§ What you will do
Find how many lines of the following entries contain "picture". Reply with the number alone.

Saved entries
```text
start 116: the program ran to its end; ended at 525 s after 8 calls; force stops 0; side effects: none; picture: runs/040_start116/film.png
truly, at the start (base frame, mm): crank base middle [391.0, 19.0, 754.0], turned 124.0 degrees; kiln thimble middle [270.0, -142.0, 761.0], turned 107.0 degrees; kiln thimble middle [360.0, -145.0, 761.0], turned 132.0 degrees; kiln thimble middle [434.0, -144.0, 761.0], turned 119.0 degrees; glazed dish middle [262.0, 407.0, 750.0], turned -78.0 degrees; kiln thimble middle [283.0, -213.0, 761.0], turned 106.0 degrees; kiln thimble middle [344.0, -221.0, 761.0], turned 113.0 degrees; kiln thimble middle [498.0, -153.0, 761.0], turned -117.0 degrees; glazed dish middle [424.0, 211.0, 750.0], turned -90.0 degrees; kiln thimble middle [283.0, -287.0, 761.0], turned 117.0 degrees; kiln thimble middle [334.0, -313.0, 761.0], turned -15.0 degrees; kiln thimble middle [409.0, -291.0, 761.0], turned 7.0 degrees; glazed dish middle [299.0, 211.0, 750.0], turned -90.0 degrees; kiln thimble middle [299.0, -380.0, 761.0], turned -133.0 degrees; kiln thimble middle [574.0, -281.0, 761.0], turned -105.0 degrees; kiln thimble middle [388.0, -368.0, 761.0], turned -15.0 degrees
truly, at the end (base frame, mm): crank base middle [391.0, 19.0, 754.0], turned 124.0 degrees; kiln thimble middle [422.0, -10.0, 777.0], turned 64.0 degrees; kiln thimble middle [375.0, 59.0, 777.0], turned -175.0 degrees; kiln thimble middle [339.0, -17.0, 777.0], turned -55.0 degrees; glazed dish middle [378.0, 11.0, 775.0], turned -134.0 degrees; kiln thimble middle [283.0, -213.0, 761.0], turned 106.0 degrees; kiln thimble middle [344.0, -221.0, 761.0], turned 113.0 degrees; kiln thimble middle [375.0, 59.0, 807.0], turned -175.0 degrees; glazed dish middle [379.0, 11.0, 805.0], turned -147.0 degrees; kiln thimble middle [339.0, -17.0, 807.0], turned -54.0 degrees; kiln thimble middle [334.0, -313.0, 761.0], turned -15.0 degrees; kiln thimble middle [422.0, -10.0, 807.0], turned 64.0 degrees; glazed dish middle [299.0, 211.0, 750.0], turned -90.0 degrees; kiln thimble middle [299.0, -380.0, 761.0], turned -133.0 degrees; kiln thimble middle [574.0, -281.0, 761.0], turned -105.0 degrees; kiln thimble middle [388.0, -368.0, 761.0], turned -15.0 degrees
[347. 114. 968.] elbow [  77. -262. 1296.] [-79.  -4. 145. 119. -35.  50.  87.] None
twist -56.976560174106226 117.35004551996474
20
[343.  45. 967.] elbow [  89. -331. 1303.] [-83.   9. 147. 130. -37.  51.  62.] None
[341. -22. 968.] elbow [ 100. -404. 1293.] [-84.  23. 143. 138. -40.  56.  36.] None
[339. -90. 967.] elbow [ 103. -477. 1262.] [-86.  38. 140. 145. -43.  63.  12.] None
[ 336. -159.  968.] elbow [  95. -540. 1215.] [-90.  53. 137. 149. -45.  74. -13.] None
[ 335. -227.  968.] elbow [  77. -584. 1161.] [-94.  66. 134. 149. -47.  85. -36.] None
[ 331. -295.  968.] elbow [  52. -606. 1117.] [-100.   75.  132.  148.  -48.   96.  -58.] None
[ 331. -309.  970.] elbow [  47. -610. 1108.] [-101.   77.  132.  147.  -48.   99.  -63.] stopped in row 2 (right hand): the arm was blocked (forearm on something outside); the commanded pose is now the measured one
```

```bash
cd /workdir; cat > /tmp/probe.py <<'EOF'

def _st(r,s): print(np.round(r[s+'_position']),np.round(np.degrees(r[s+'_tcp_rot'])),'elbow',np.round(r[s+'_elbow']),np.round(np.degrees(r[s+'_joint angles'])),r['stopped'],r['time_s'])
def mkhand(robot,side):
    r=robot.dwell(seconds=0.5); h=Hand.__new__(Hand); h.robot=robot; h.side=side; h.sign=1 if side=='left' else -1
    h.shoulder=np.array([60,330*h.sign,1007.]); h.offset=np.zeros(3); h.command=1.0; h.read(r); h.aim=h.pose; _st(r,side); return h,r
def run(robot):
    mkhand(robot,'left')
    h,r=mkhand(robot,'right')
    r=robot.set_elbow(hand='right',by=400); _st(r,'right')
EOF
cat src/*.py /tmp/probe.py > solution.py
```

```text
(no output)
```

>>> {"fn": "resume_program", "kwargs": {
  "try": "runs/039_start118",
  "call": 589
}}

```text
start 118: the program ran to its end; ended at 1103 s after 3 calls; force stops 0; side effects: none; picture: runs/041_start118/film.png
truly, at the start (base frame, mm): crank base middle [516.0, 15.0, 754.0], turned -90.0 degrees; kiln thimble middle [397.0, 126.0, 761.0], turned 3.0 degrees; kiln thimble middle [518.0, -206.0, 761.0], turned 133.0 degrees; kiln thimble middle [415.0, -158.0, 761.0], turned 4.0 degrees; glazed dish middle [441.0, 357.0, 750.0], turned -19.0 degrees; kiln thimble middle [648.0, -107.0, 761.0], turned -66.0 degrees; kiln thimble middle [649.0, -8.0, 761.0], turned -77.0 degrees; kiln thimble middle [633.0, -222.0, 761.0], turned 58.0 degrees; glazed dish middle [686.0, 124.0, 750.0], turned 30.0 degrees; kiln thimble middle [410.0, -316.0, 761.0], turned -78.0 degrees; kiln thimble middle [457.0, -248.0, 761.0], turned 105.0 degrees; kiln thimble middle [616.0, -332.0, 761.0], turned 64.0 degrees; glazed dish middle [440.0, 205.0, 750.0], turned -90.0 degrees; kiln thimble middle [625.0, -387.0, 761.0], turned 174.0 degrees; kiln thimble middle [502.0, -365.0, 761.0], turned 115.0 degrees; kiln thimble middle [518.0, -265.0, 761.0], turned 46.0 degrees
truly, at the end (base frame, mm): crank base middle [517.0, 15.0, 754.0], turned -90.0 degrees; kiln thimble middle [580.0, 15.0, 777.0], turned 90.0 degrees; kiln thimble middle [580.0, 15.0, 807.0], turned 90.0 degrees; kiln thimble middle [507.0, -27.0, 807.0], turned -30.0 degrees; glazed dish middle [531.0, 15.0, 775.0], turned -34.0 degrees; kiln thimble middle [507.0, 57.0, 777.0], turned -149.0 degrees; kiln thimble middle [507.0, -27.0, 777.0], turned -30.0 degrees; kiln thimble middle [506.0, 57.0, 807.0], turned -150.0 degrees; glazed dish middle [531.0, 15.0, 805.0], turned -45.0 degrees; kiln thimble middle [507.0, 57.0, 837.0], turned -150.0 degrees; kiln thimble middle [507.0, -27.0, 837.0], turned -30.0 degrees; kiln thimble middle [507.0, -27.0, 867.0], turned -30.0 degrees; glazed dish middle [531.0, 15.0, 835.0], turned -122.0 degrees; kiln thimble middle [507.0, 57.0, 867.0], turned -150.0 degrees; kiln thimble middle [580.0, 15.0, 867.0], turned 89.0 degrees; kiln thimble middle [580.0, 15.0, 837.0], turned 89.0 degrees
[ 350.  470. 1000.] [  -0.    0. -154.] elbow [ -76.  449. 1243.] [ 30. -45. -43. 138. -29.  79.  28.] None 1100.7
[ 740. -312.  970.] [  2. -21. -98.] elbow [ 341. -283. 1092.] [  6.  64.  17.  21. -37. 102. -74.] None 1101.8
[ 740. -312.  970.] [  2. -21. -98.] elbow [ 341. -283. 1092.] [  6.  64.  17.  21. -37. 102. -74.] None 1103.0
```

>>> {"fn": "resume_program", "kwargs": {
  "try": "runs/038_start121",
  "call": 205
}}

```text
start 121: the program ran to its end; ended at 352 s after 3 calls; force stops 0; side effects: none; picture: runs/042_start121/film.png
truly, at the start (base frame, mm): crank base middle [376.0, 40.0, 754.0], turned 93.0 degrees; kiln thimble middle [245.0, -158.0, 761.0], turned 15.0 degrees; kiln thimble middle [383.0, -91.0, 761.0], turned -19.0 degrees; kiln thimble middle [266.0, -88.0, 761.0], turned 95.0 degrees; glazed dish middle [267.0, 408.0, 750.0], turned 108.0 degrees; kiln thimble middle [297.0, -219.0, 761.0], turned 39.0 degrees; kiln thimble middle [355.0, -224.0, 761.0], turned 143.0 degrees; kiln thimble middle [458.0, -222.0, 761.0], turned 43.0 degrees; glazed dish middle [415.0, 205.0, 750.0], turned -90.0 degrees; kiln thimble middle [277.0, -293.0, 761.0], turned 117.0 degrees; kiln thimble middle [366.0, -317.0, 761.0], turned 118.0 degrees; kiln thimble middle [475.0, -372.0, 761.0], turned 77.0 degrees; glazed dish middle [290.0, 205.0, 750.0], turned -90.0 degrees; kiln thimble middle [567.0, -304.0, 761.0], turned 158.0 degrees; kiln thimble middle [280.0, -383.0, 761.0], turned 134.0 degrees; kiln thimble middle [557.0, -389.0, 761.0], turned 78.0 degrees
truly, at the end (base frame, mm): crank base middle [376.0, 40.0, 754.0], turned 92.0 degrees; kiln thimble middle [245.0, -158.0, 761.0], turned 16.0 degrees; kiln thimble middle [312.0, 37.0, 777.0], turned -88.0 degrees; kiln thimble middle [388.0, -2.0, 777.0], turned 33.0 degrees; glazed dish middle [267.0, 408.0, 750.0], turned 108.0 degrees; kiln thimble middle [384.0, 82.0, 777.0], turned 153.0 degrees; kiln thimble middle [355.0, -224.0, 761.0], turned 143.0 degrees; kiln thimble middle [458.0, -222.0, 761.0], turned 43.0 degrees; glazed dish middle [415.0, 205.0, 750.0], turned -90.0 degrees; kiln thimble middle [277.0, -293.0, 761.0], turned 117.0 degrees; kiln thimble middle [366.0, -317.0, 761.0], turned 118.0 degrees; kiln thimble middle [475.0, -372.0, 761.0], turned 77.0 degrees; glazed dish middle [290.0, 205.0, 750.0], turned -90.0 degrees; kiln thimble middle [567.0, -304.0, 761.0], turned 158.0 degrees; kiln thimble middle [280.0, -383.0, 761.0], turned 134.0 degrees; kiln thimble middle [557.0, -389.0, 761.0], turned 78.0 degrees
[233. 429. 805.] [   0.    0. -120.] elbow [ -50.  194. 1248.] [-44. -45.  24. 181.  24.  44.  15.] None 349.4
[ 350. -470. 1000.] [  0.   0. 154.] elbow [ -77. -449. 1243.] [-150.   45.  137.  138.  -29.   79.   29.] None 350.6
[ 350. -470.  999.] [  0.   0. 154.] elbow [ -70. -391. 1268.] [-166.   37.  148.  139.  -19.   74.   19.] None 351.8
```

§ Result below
3